Quelle reticenze permisero al virus di diffondersi creando un’altra pandemia che si spense progressivamente, ma dopo ave creato un’ondata di panico globale. In questo caso invece, nonostante le lentezze iniziali, dovute anche all’elefantiaco apparato del Partito ed alla non sempre facili relazioni tra centro e periferia, la dirigenza ha dimostrato un’apertura rispetto ai dati clinici, e soprattutto alla loro condivisione, che ha permesso di organizzare, a livello mondiale, una rete di ricerca che indaga la natura mutante del virus e come contrastarlo. Ma non è certo solo questa la differenza, come pure la capacità dimostrata dai cinesi di governare l’emergenza sanitaria approntando presidi sanitari eccezionali, come la costruzione di ospedali ad hoc a Wuhan.

Dalla dinamica complessiva, infatti, e non solo dal punto di vista epidemiologico, possiamo dire che siamo di fronte alla prima vera pandemia globale nel senso più ampio della parola. Ciò che la globalizza non è dunque solo la diffusione intercontinentale, ma le relazioni economiche che legano il suo andamento ai mercati mondiali. La Cina della Sars, infatti, non era ancora quel gigante che rivaleggia con gli Usa e l’Europa per la supremazia economica, politica e militare.

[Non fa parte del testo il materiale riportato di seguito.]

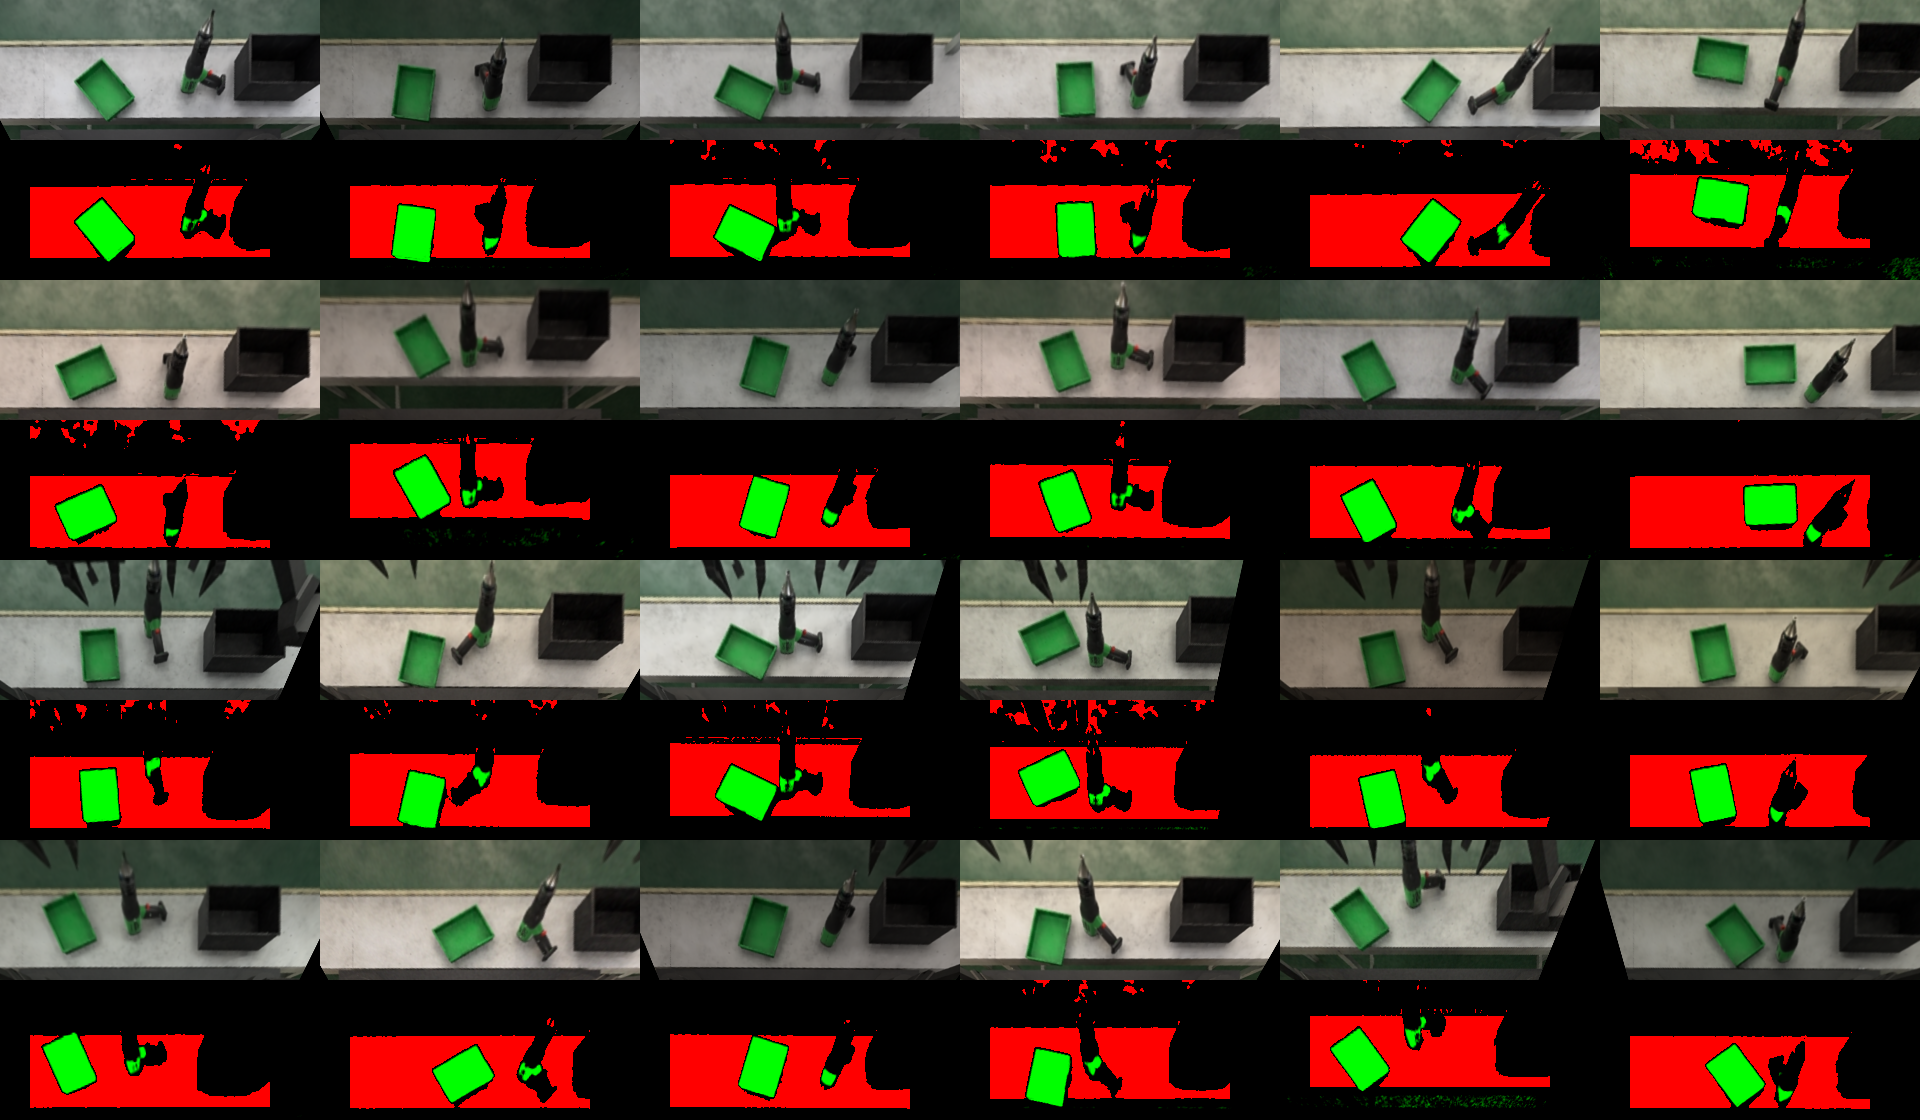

Fu agli inizi degli anni dieci di questo secolo, con le olimpiadi di Pechino del 2008, che la Cina si preparò al sorpasso o almeno a diventare il global player che è oggi. Era l’anno che vide la Grande Crisi dell’economia finanziaria che dura ancora oggi con i suoi meccanismi di divisione internazionale del lavoro sempre più escludenti ed iniqui. Per capire quella temperie, ed ancora una volta la sua relazione con la pandemia di coronavirus, basti ricordare le affermazioni che all’epoca fece l’economista Nouriel Roubini:«Vi ricordate il detto che quando gli Usa starnutiscono, il mondo si prende il raffreddore? Ebbene: adesso gli Usa hanno la polmonite!».

Oggi la polmonite, non solo in senso figurato, ce l’hanno i cinesi, e la metafora, anche dal punto di vista economico, è più valida che mai. Non a caso le notizie che riguardano l’andamento della pandemia sono sempre più affiancate da quelle sull’andamento delle borse valori di tutto il mondo. Esiste infatti un nesso oramai più che evidente tra le percentuali del contagio ed il calo del Pil cinese che, a cascata, si ripercuote su quello mondiale. Se la «fabbrica del mondo» rallenta, o i suoi cittadini non si arricchiscono più con le percentuali a due cifre, tutto il sistema globalizzato dell’economia commerciale e finanziaria si ammala.

Se la «piccola» città di Wuhan viene isolata, o addirittura l’intera Cina restringe gli spostamenti interni o internazionali, la decrescita, infelice, della produzione si infrange come uno tsunami sulla già fragile economia mondiale, sempre sull’orlo della recessione. Ecco , allora, oltre alla solidarietà internazionale ed alla collaborazione tra scienziati, spiegata questa corsa ad annientare il virus, perché quando si è più fragili i danni possono essere letali.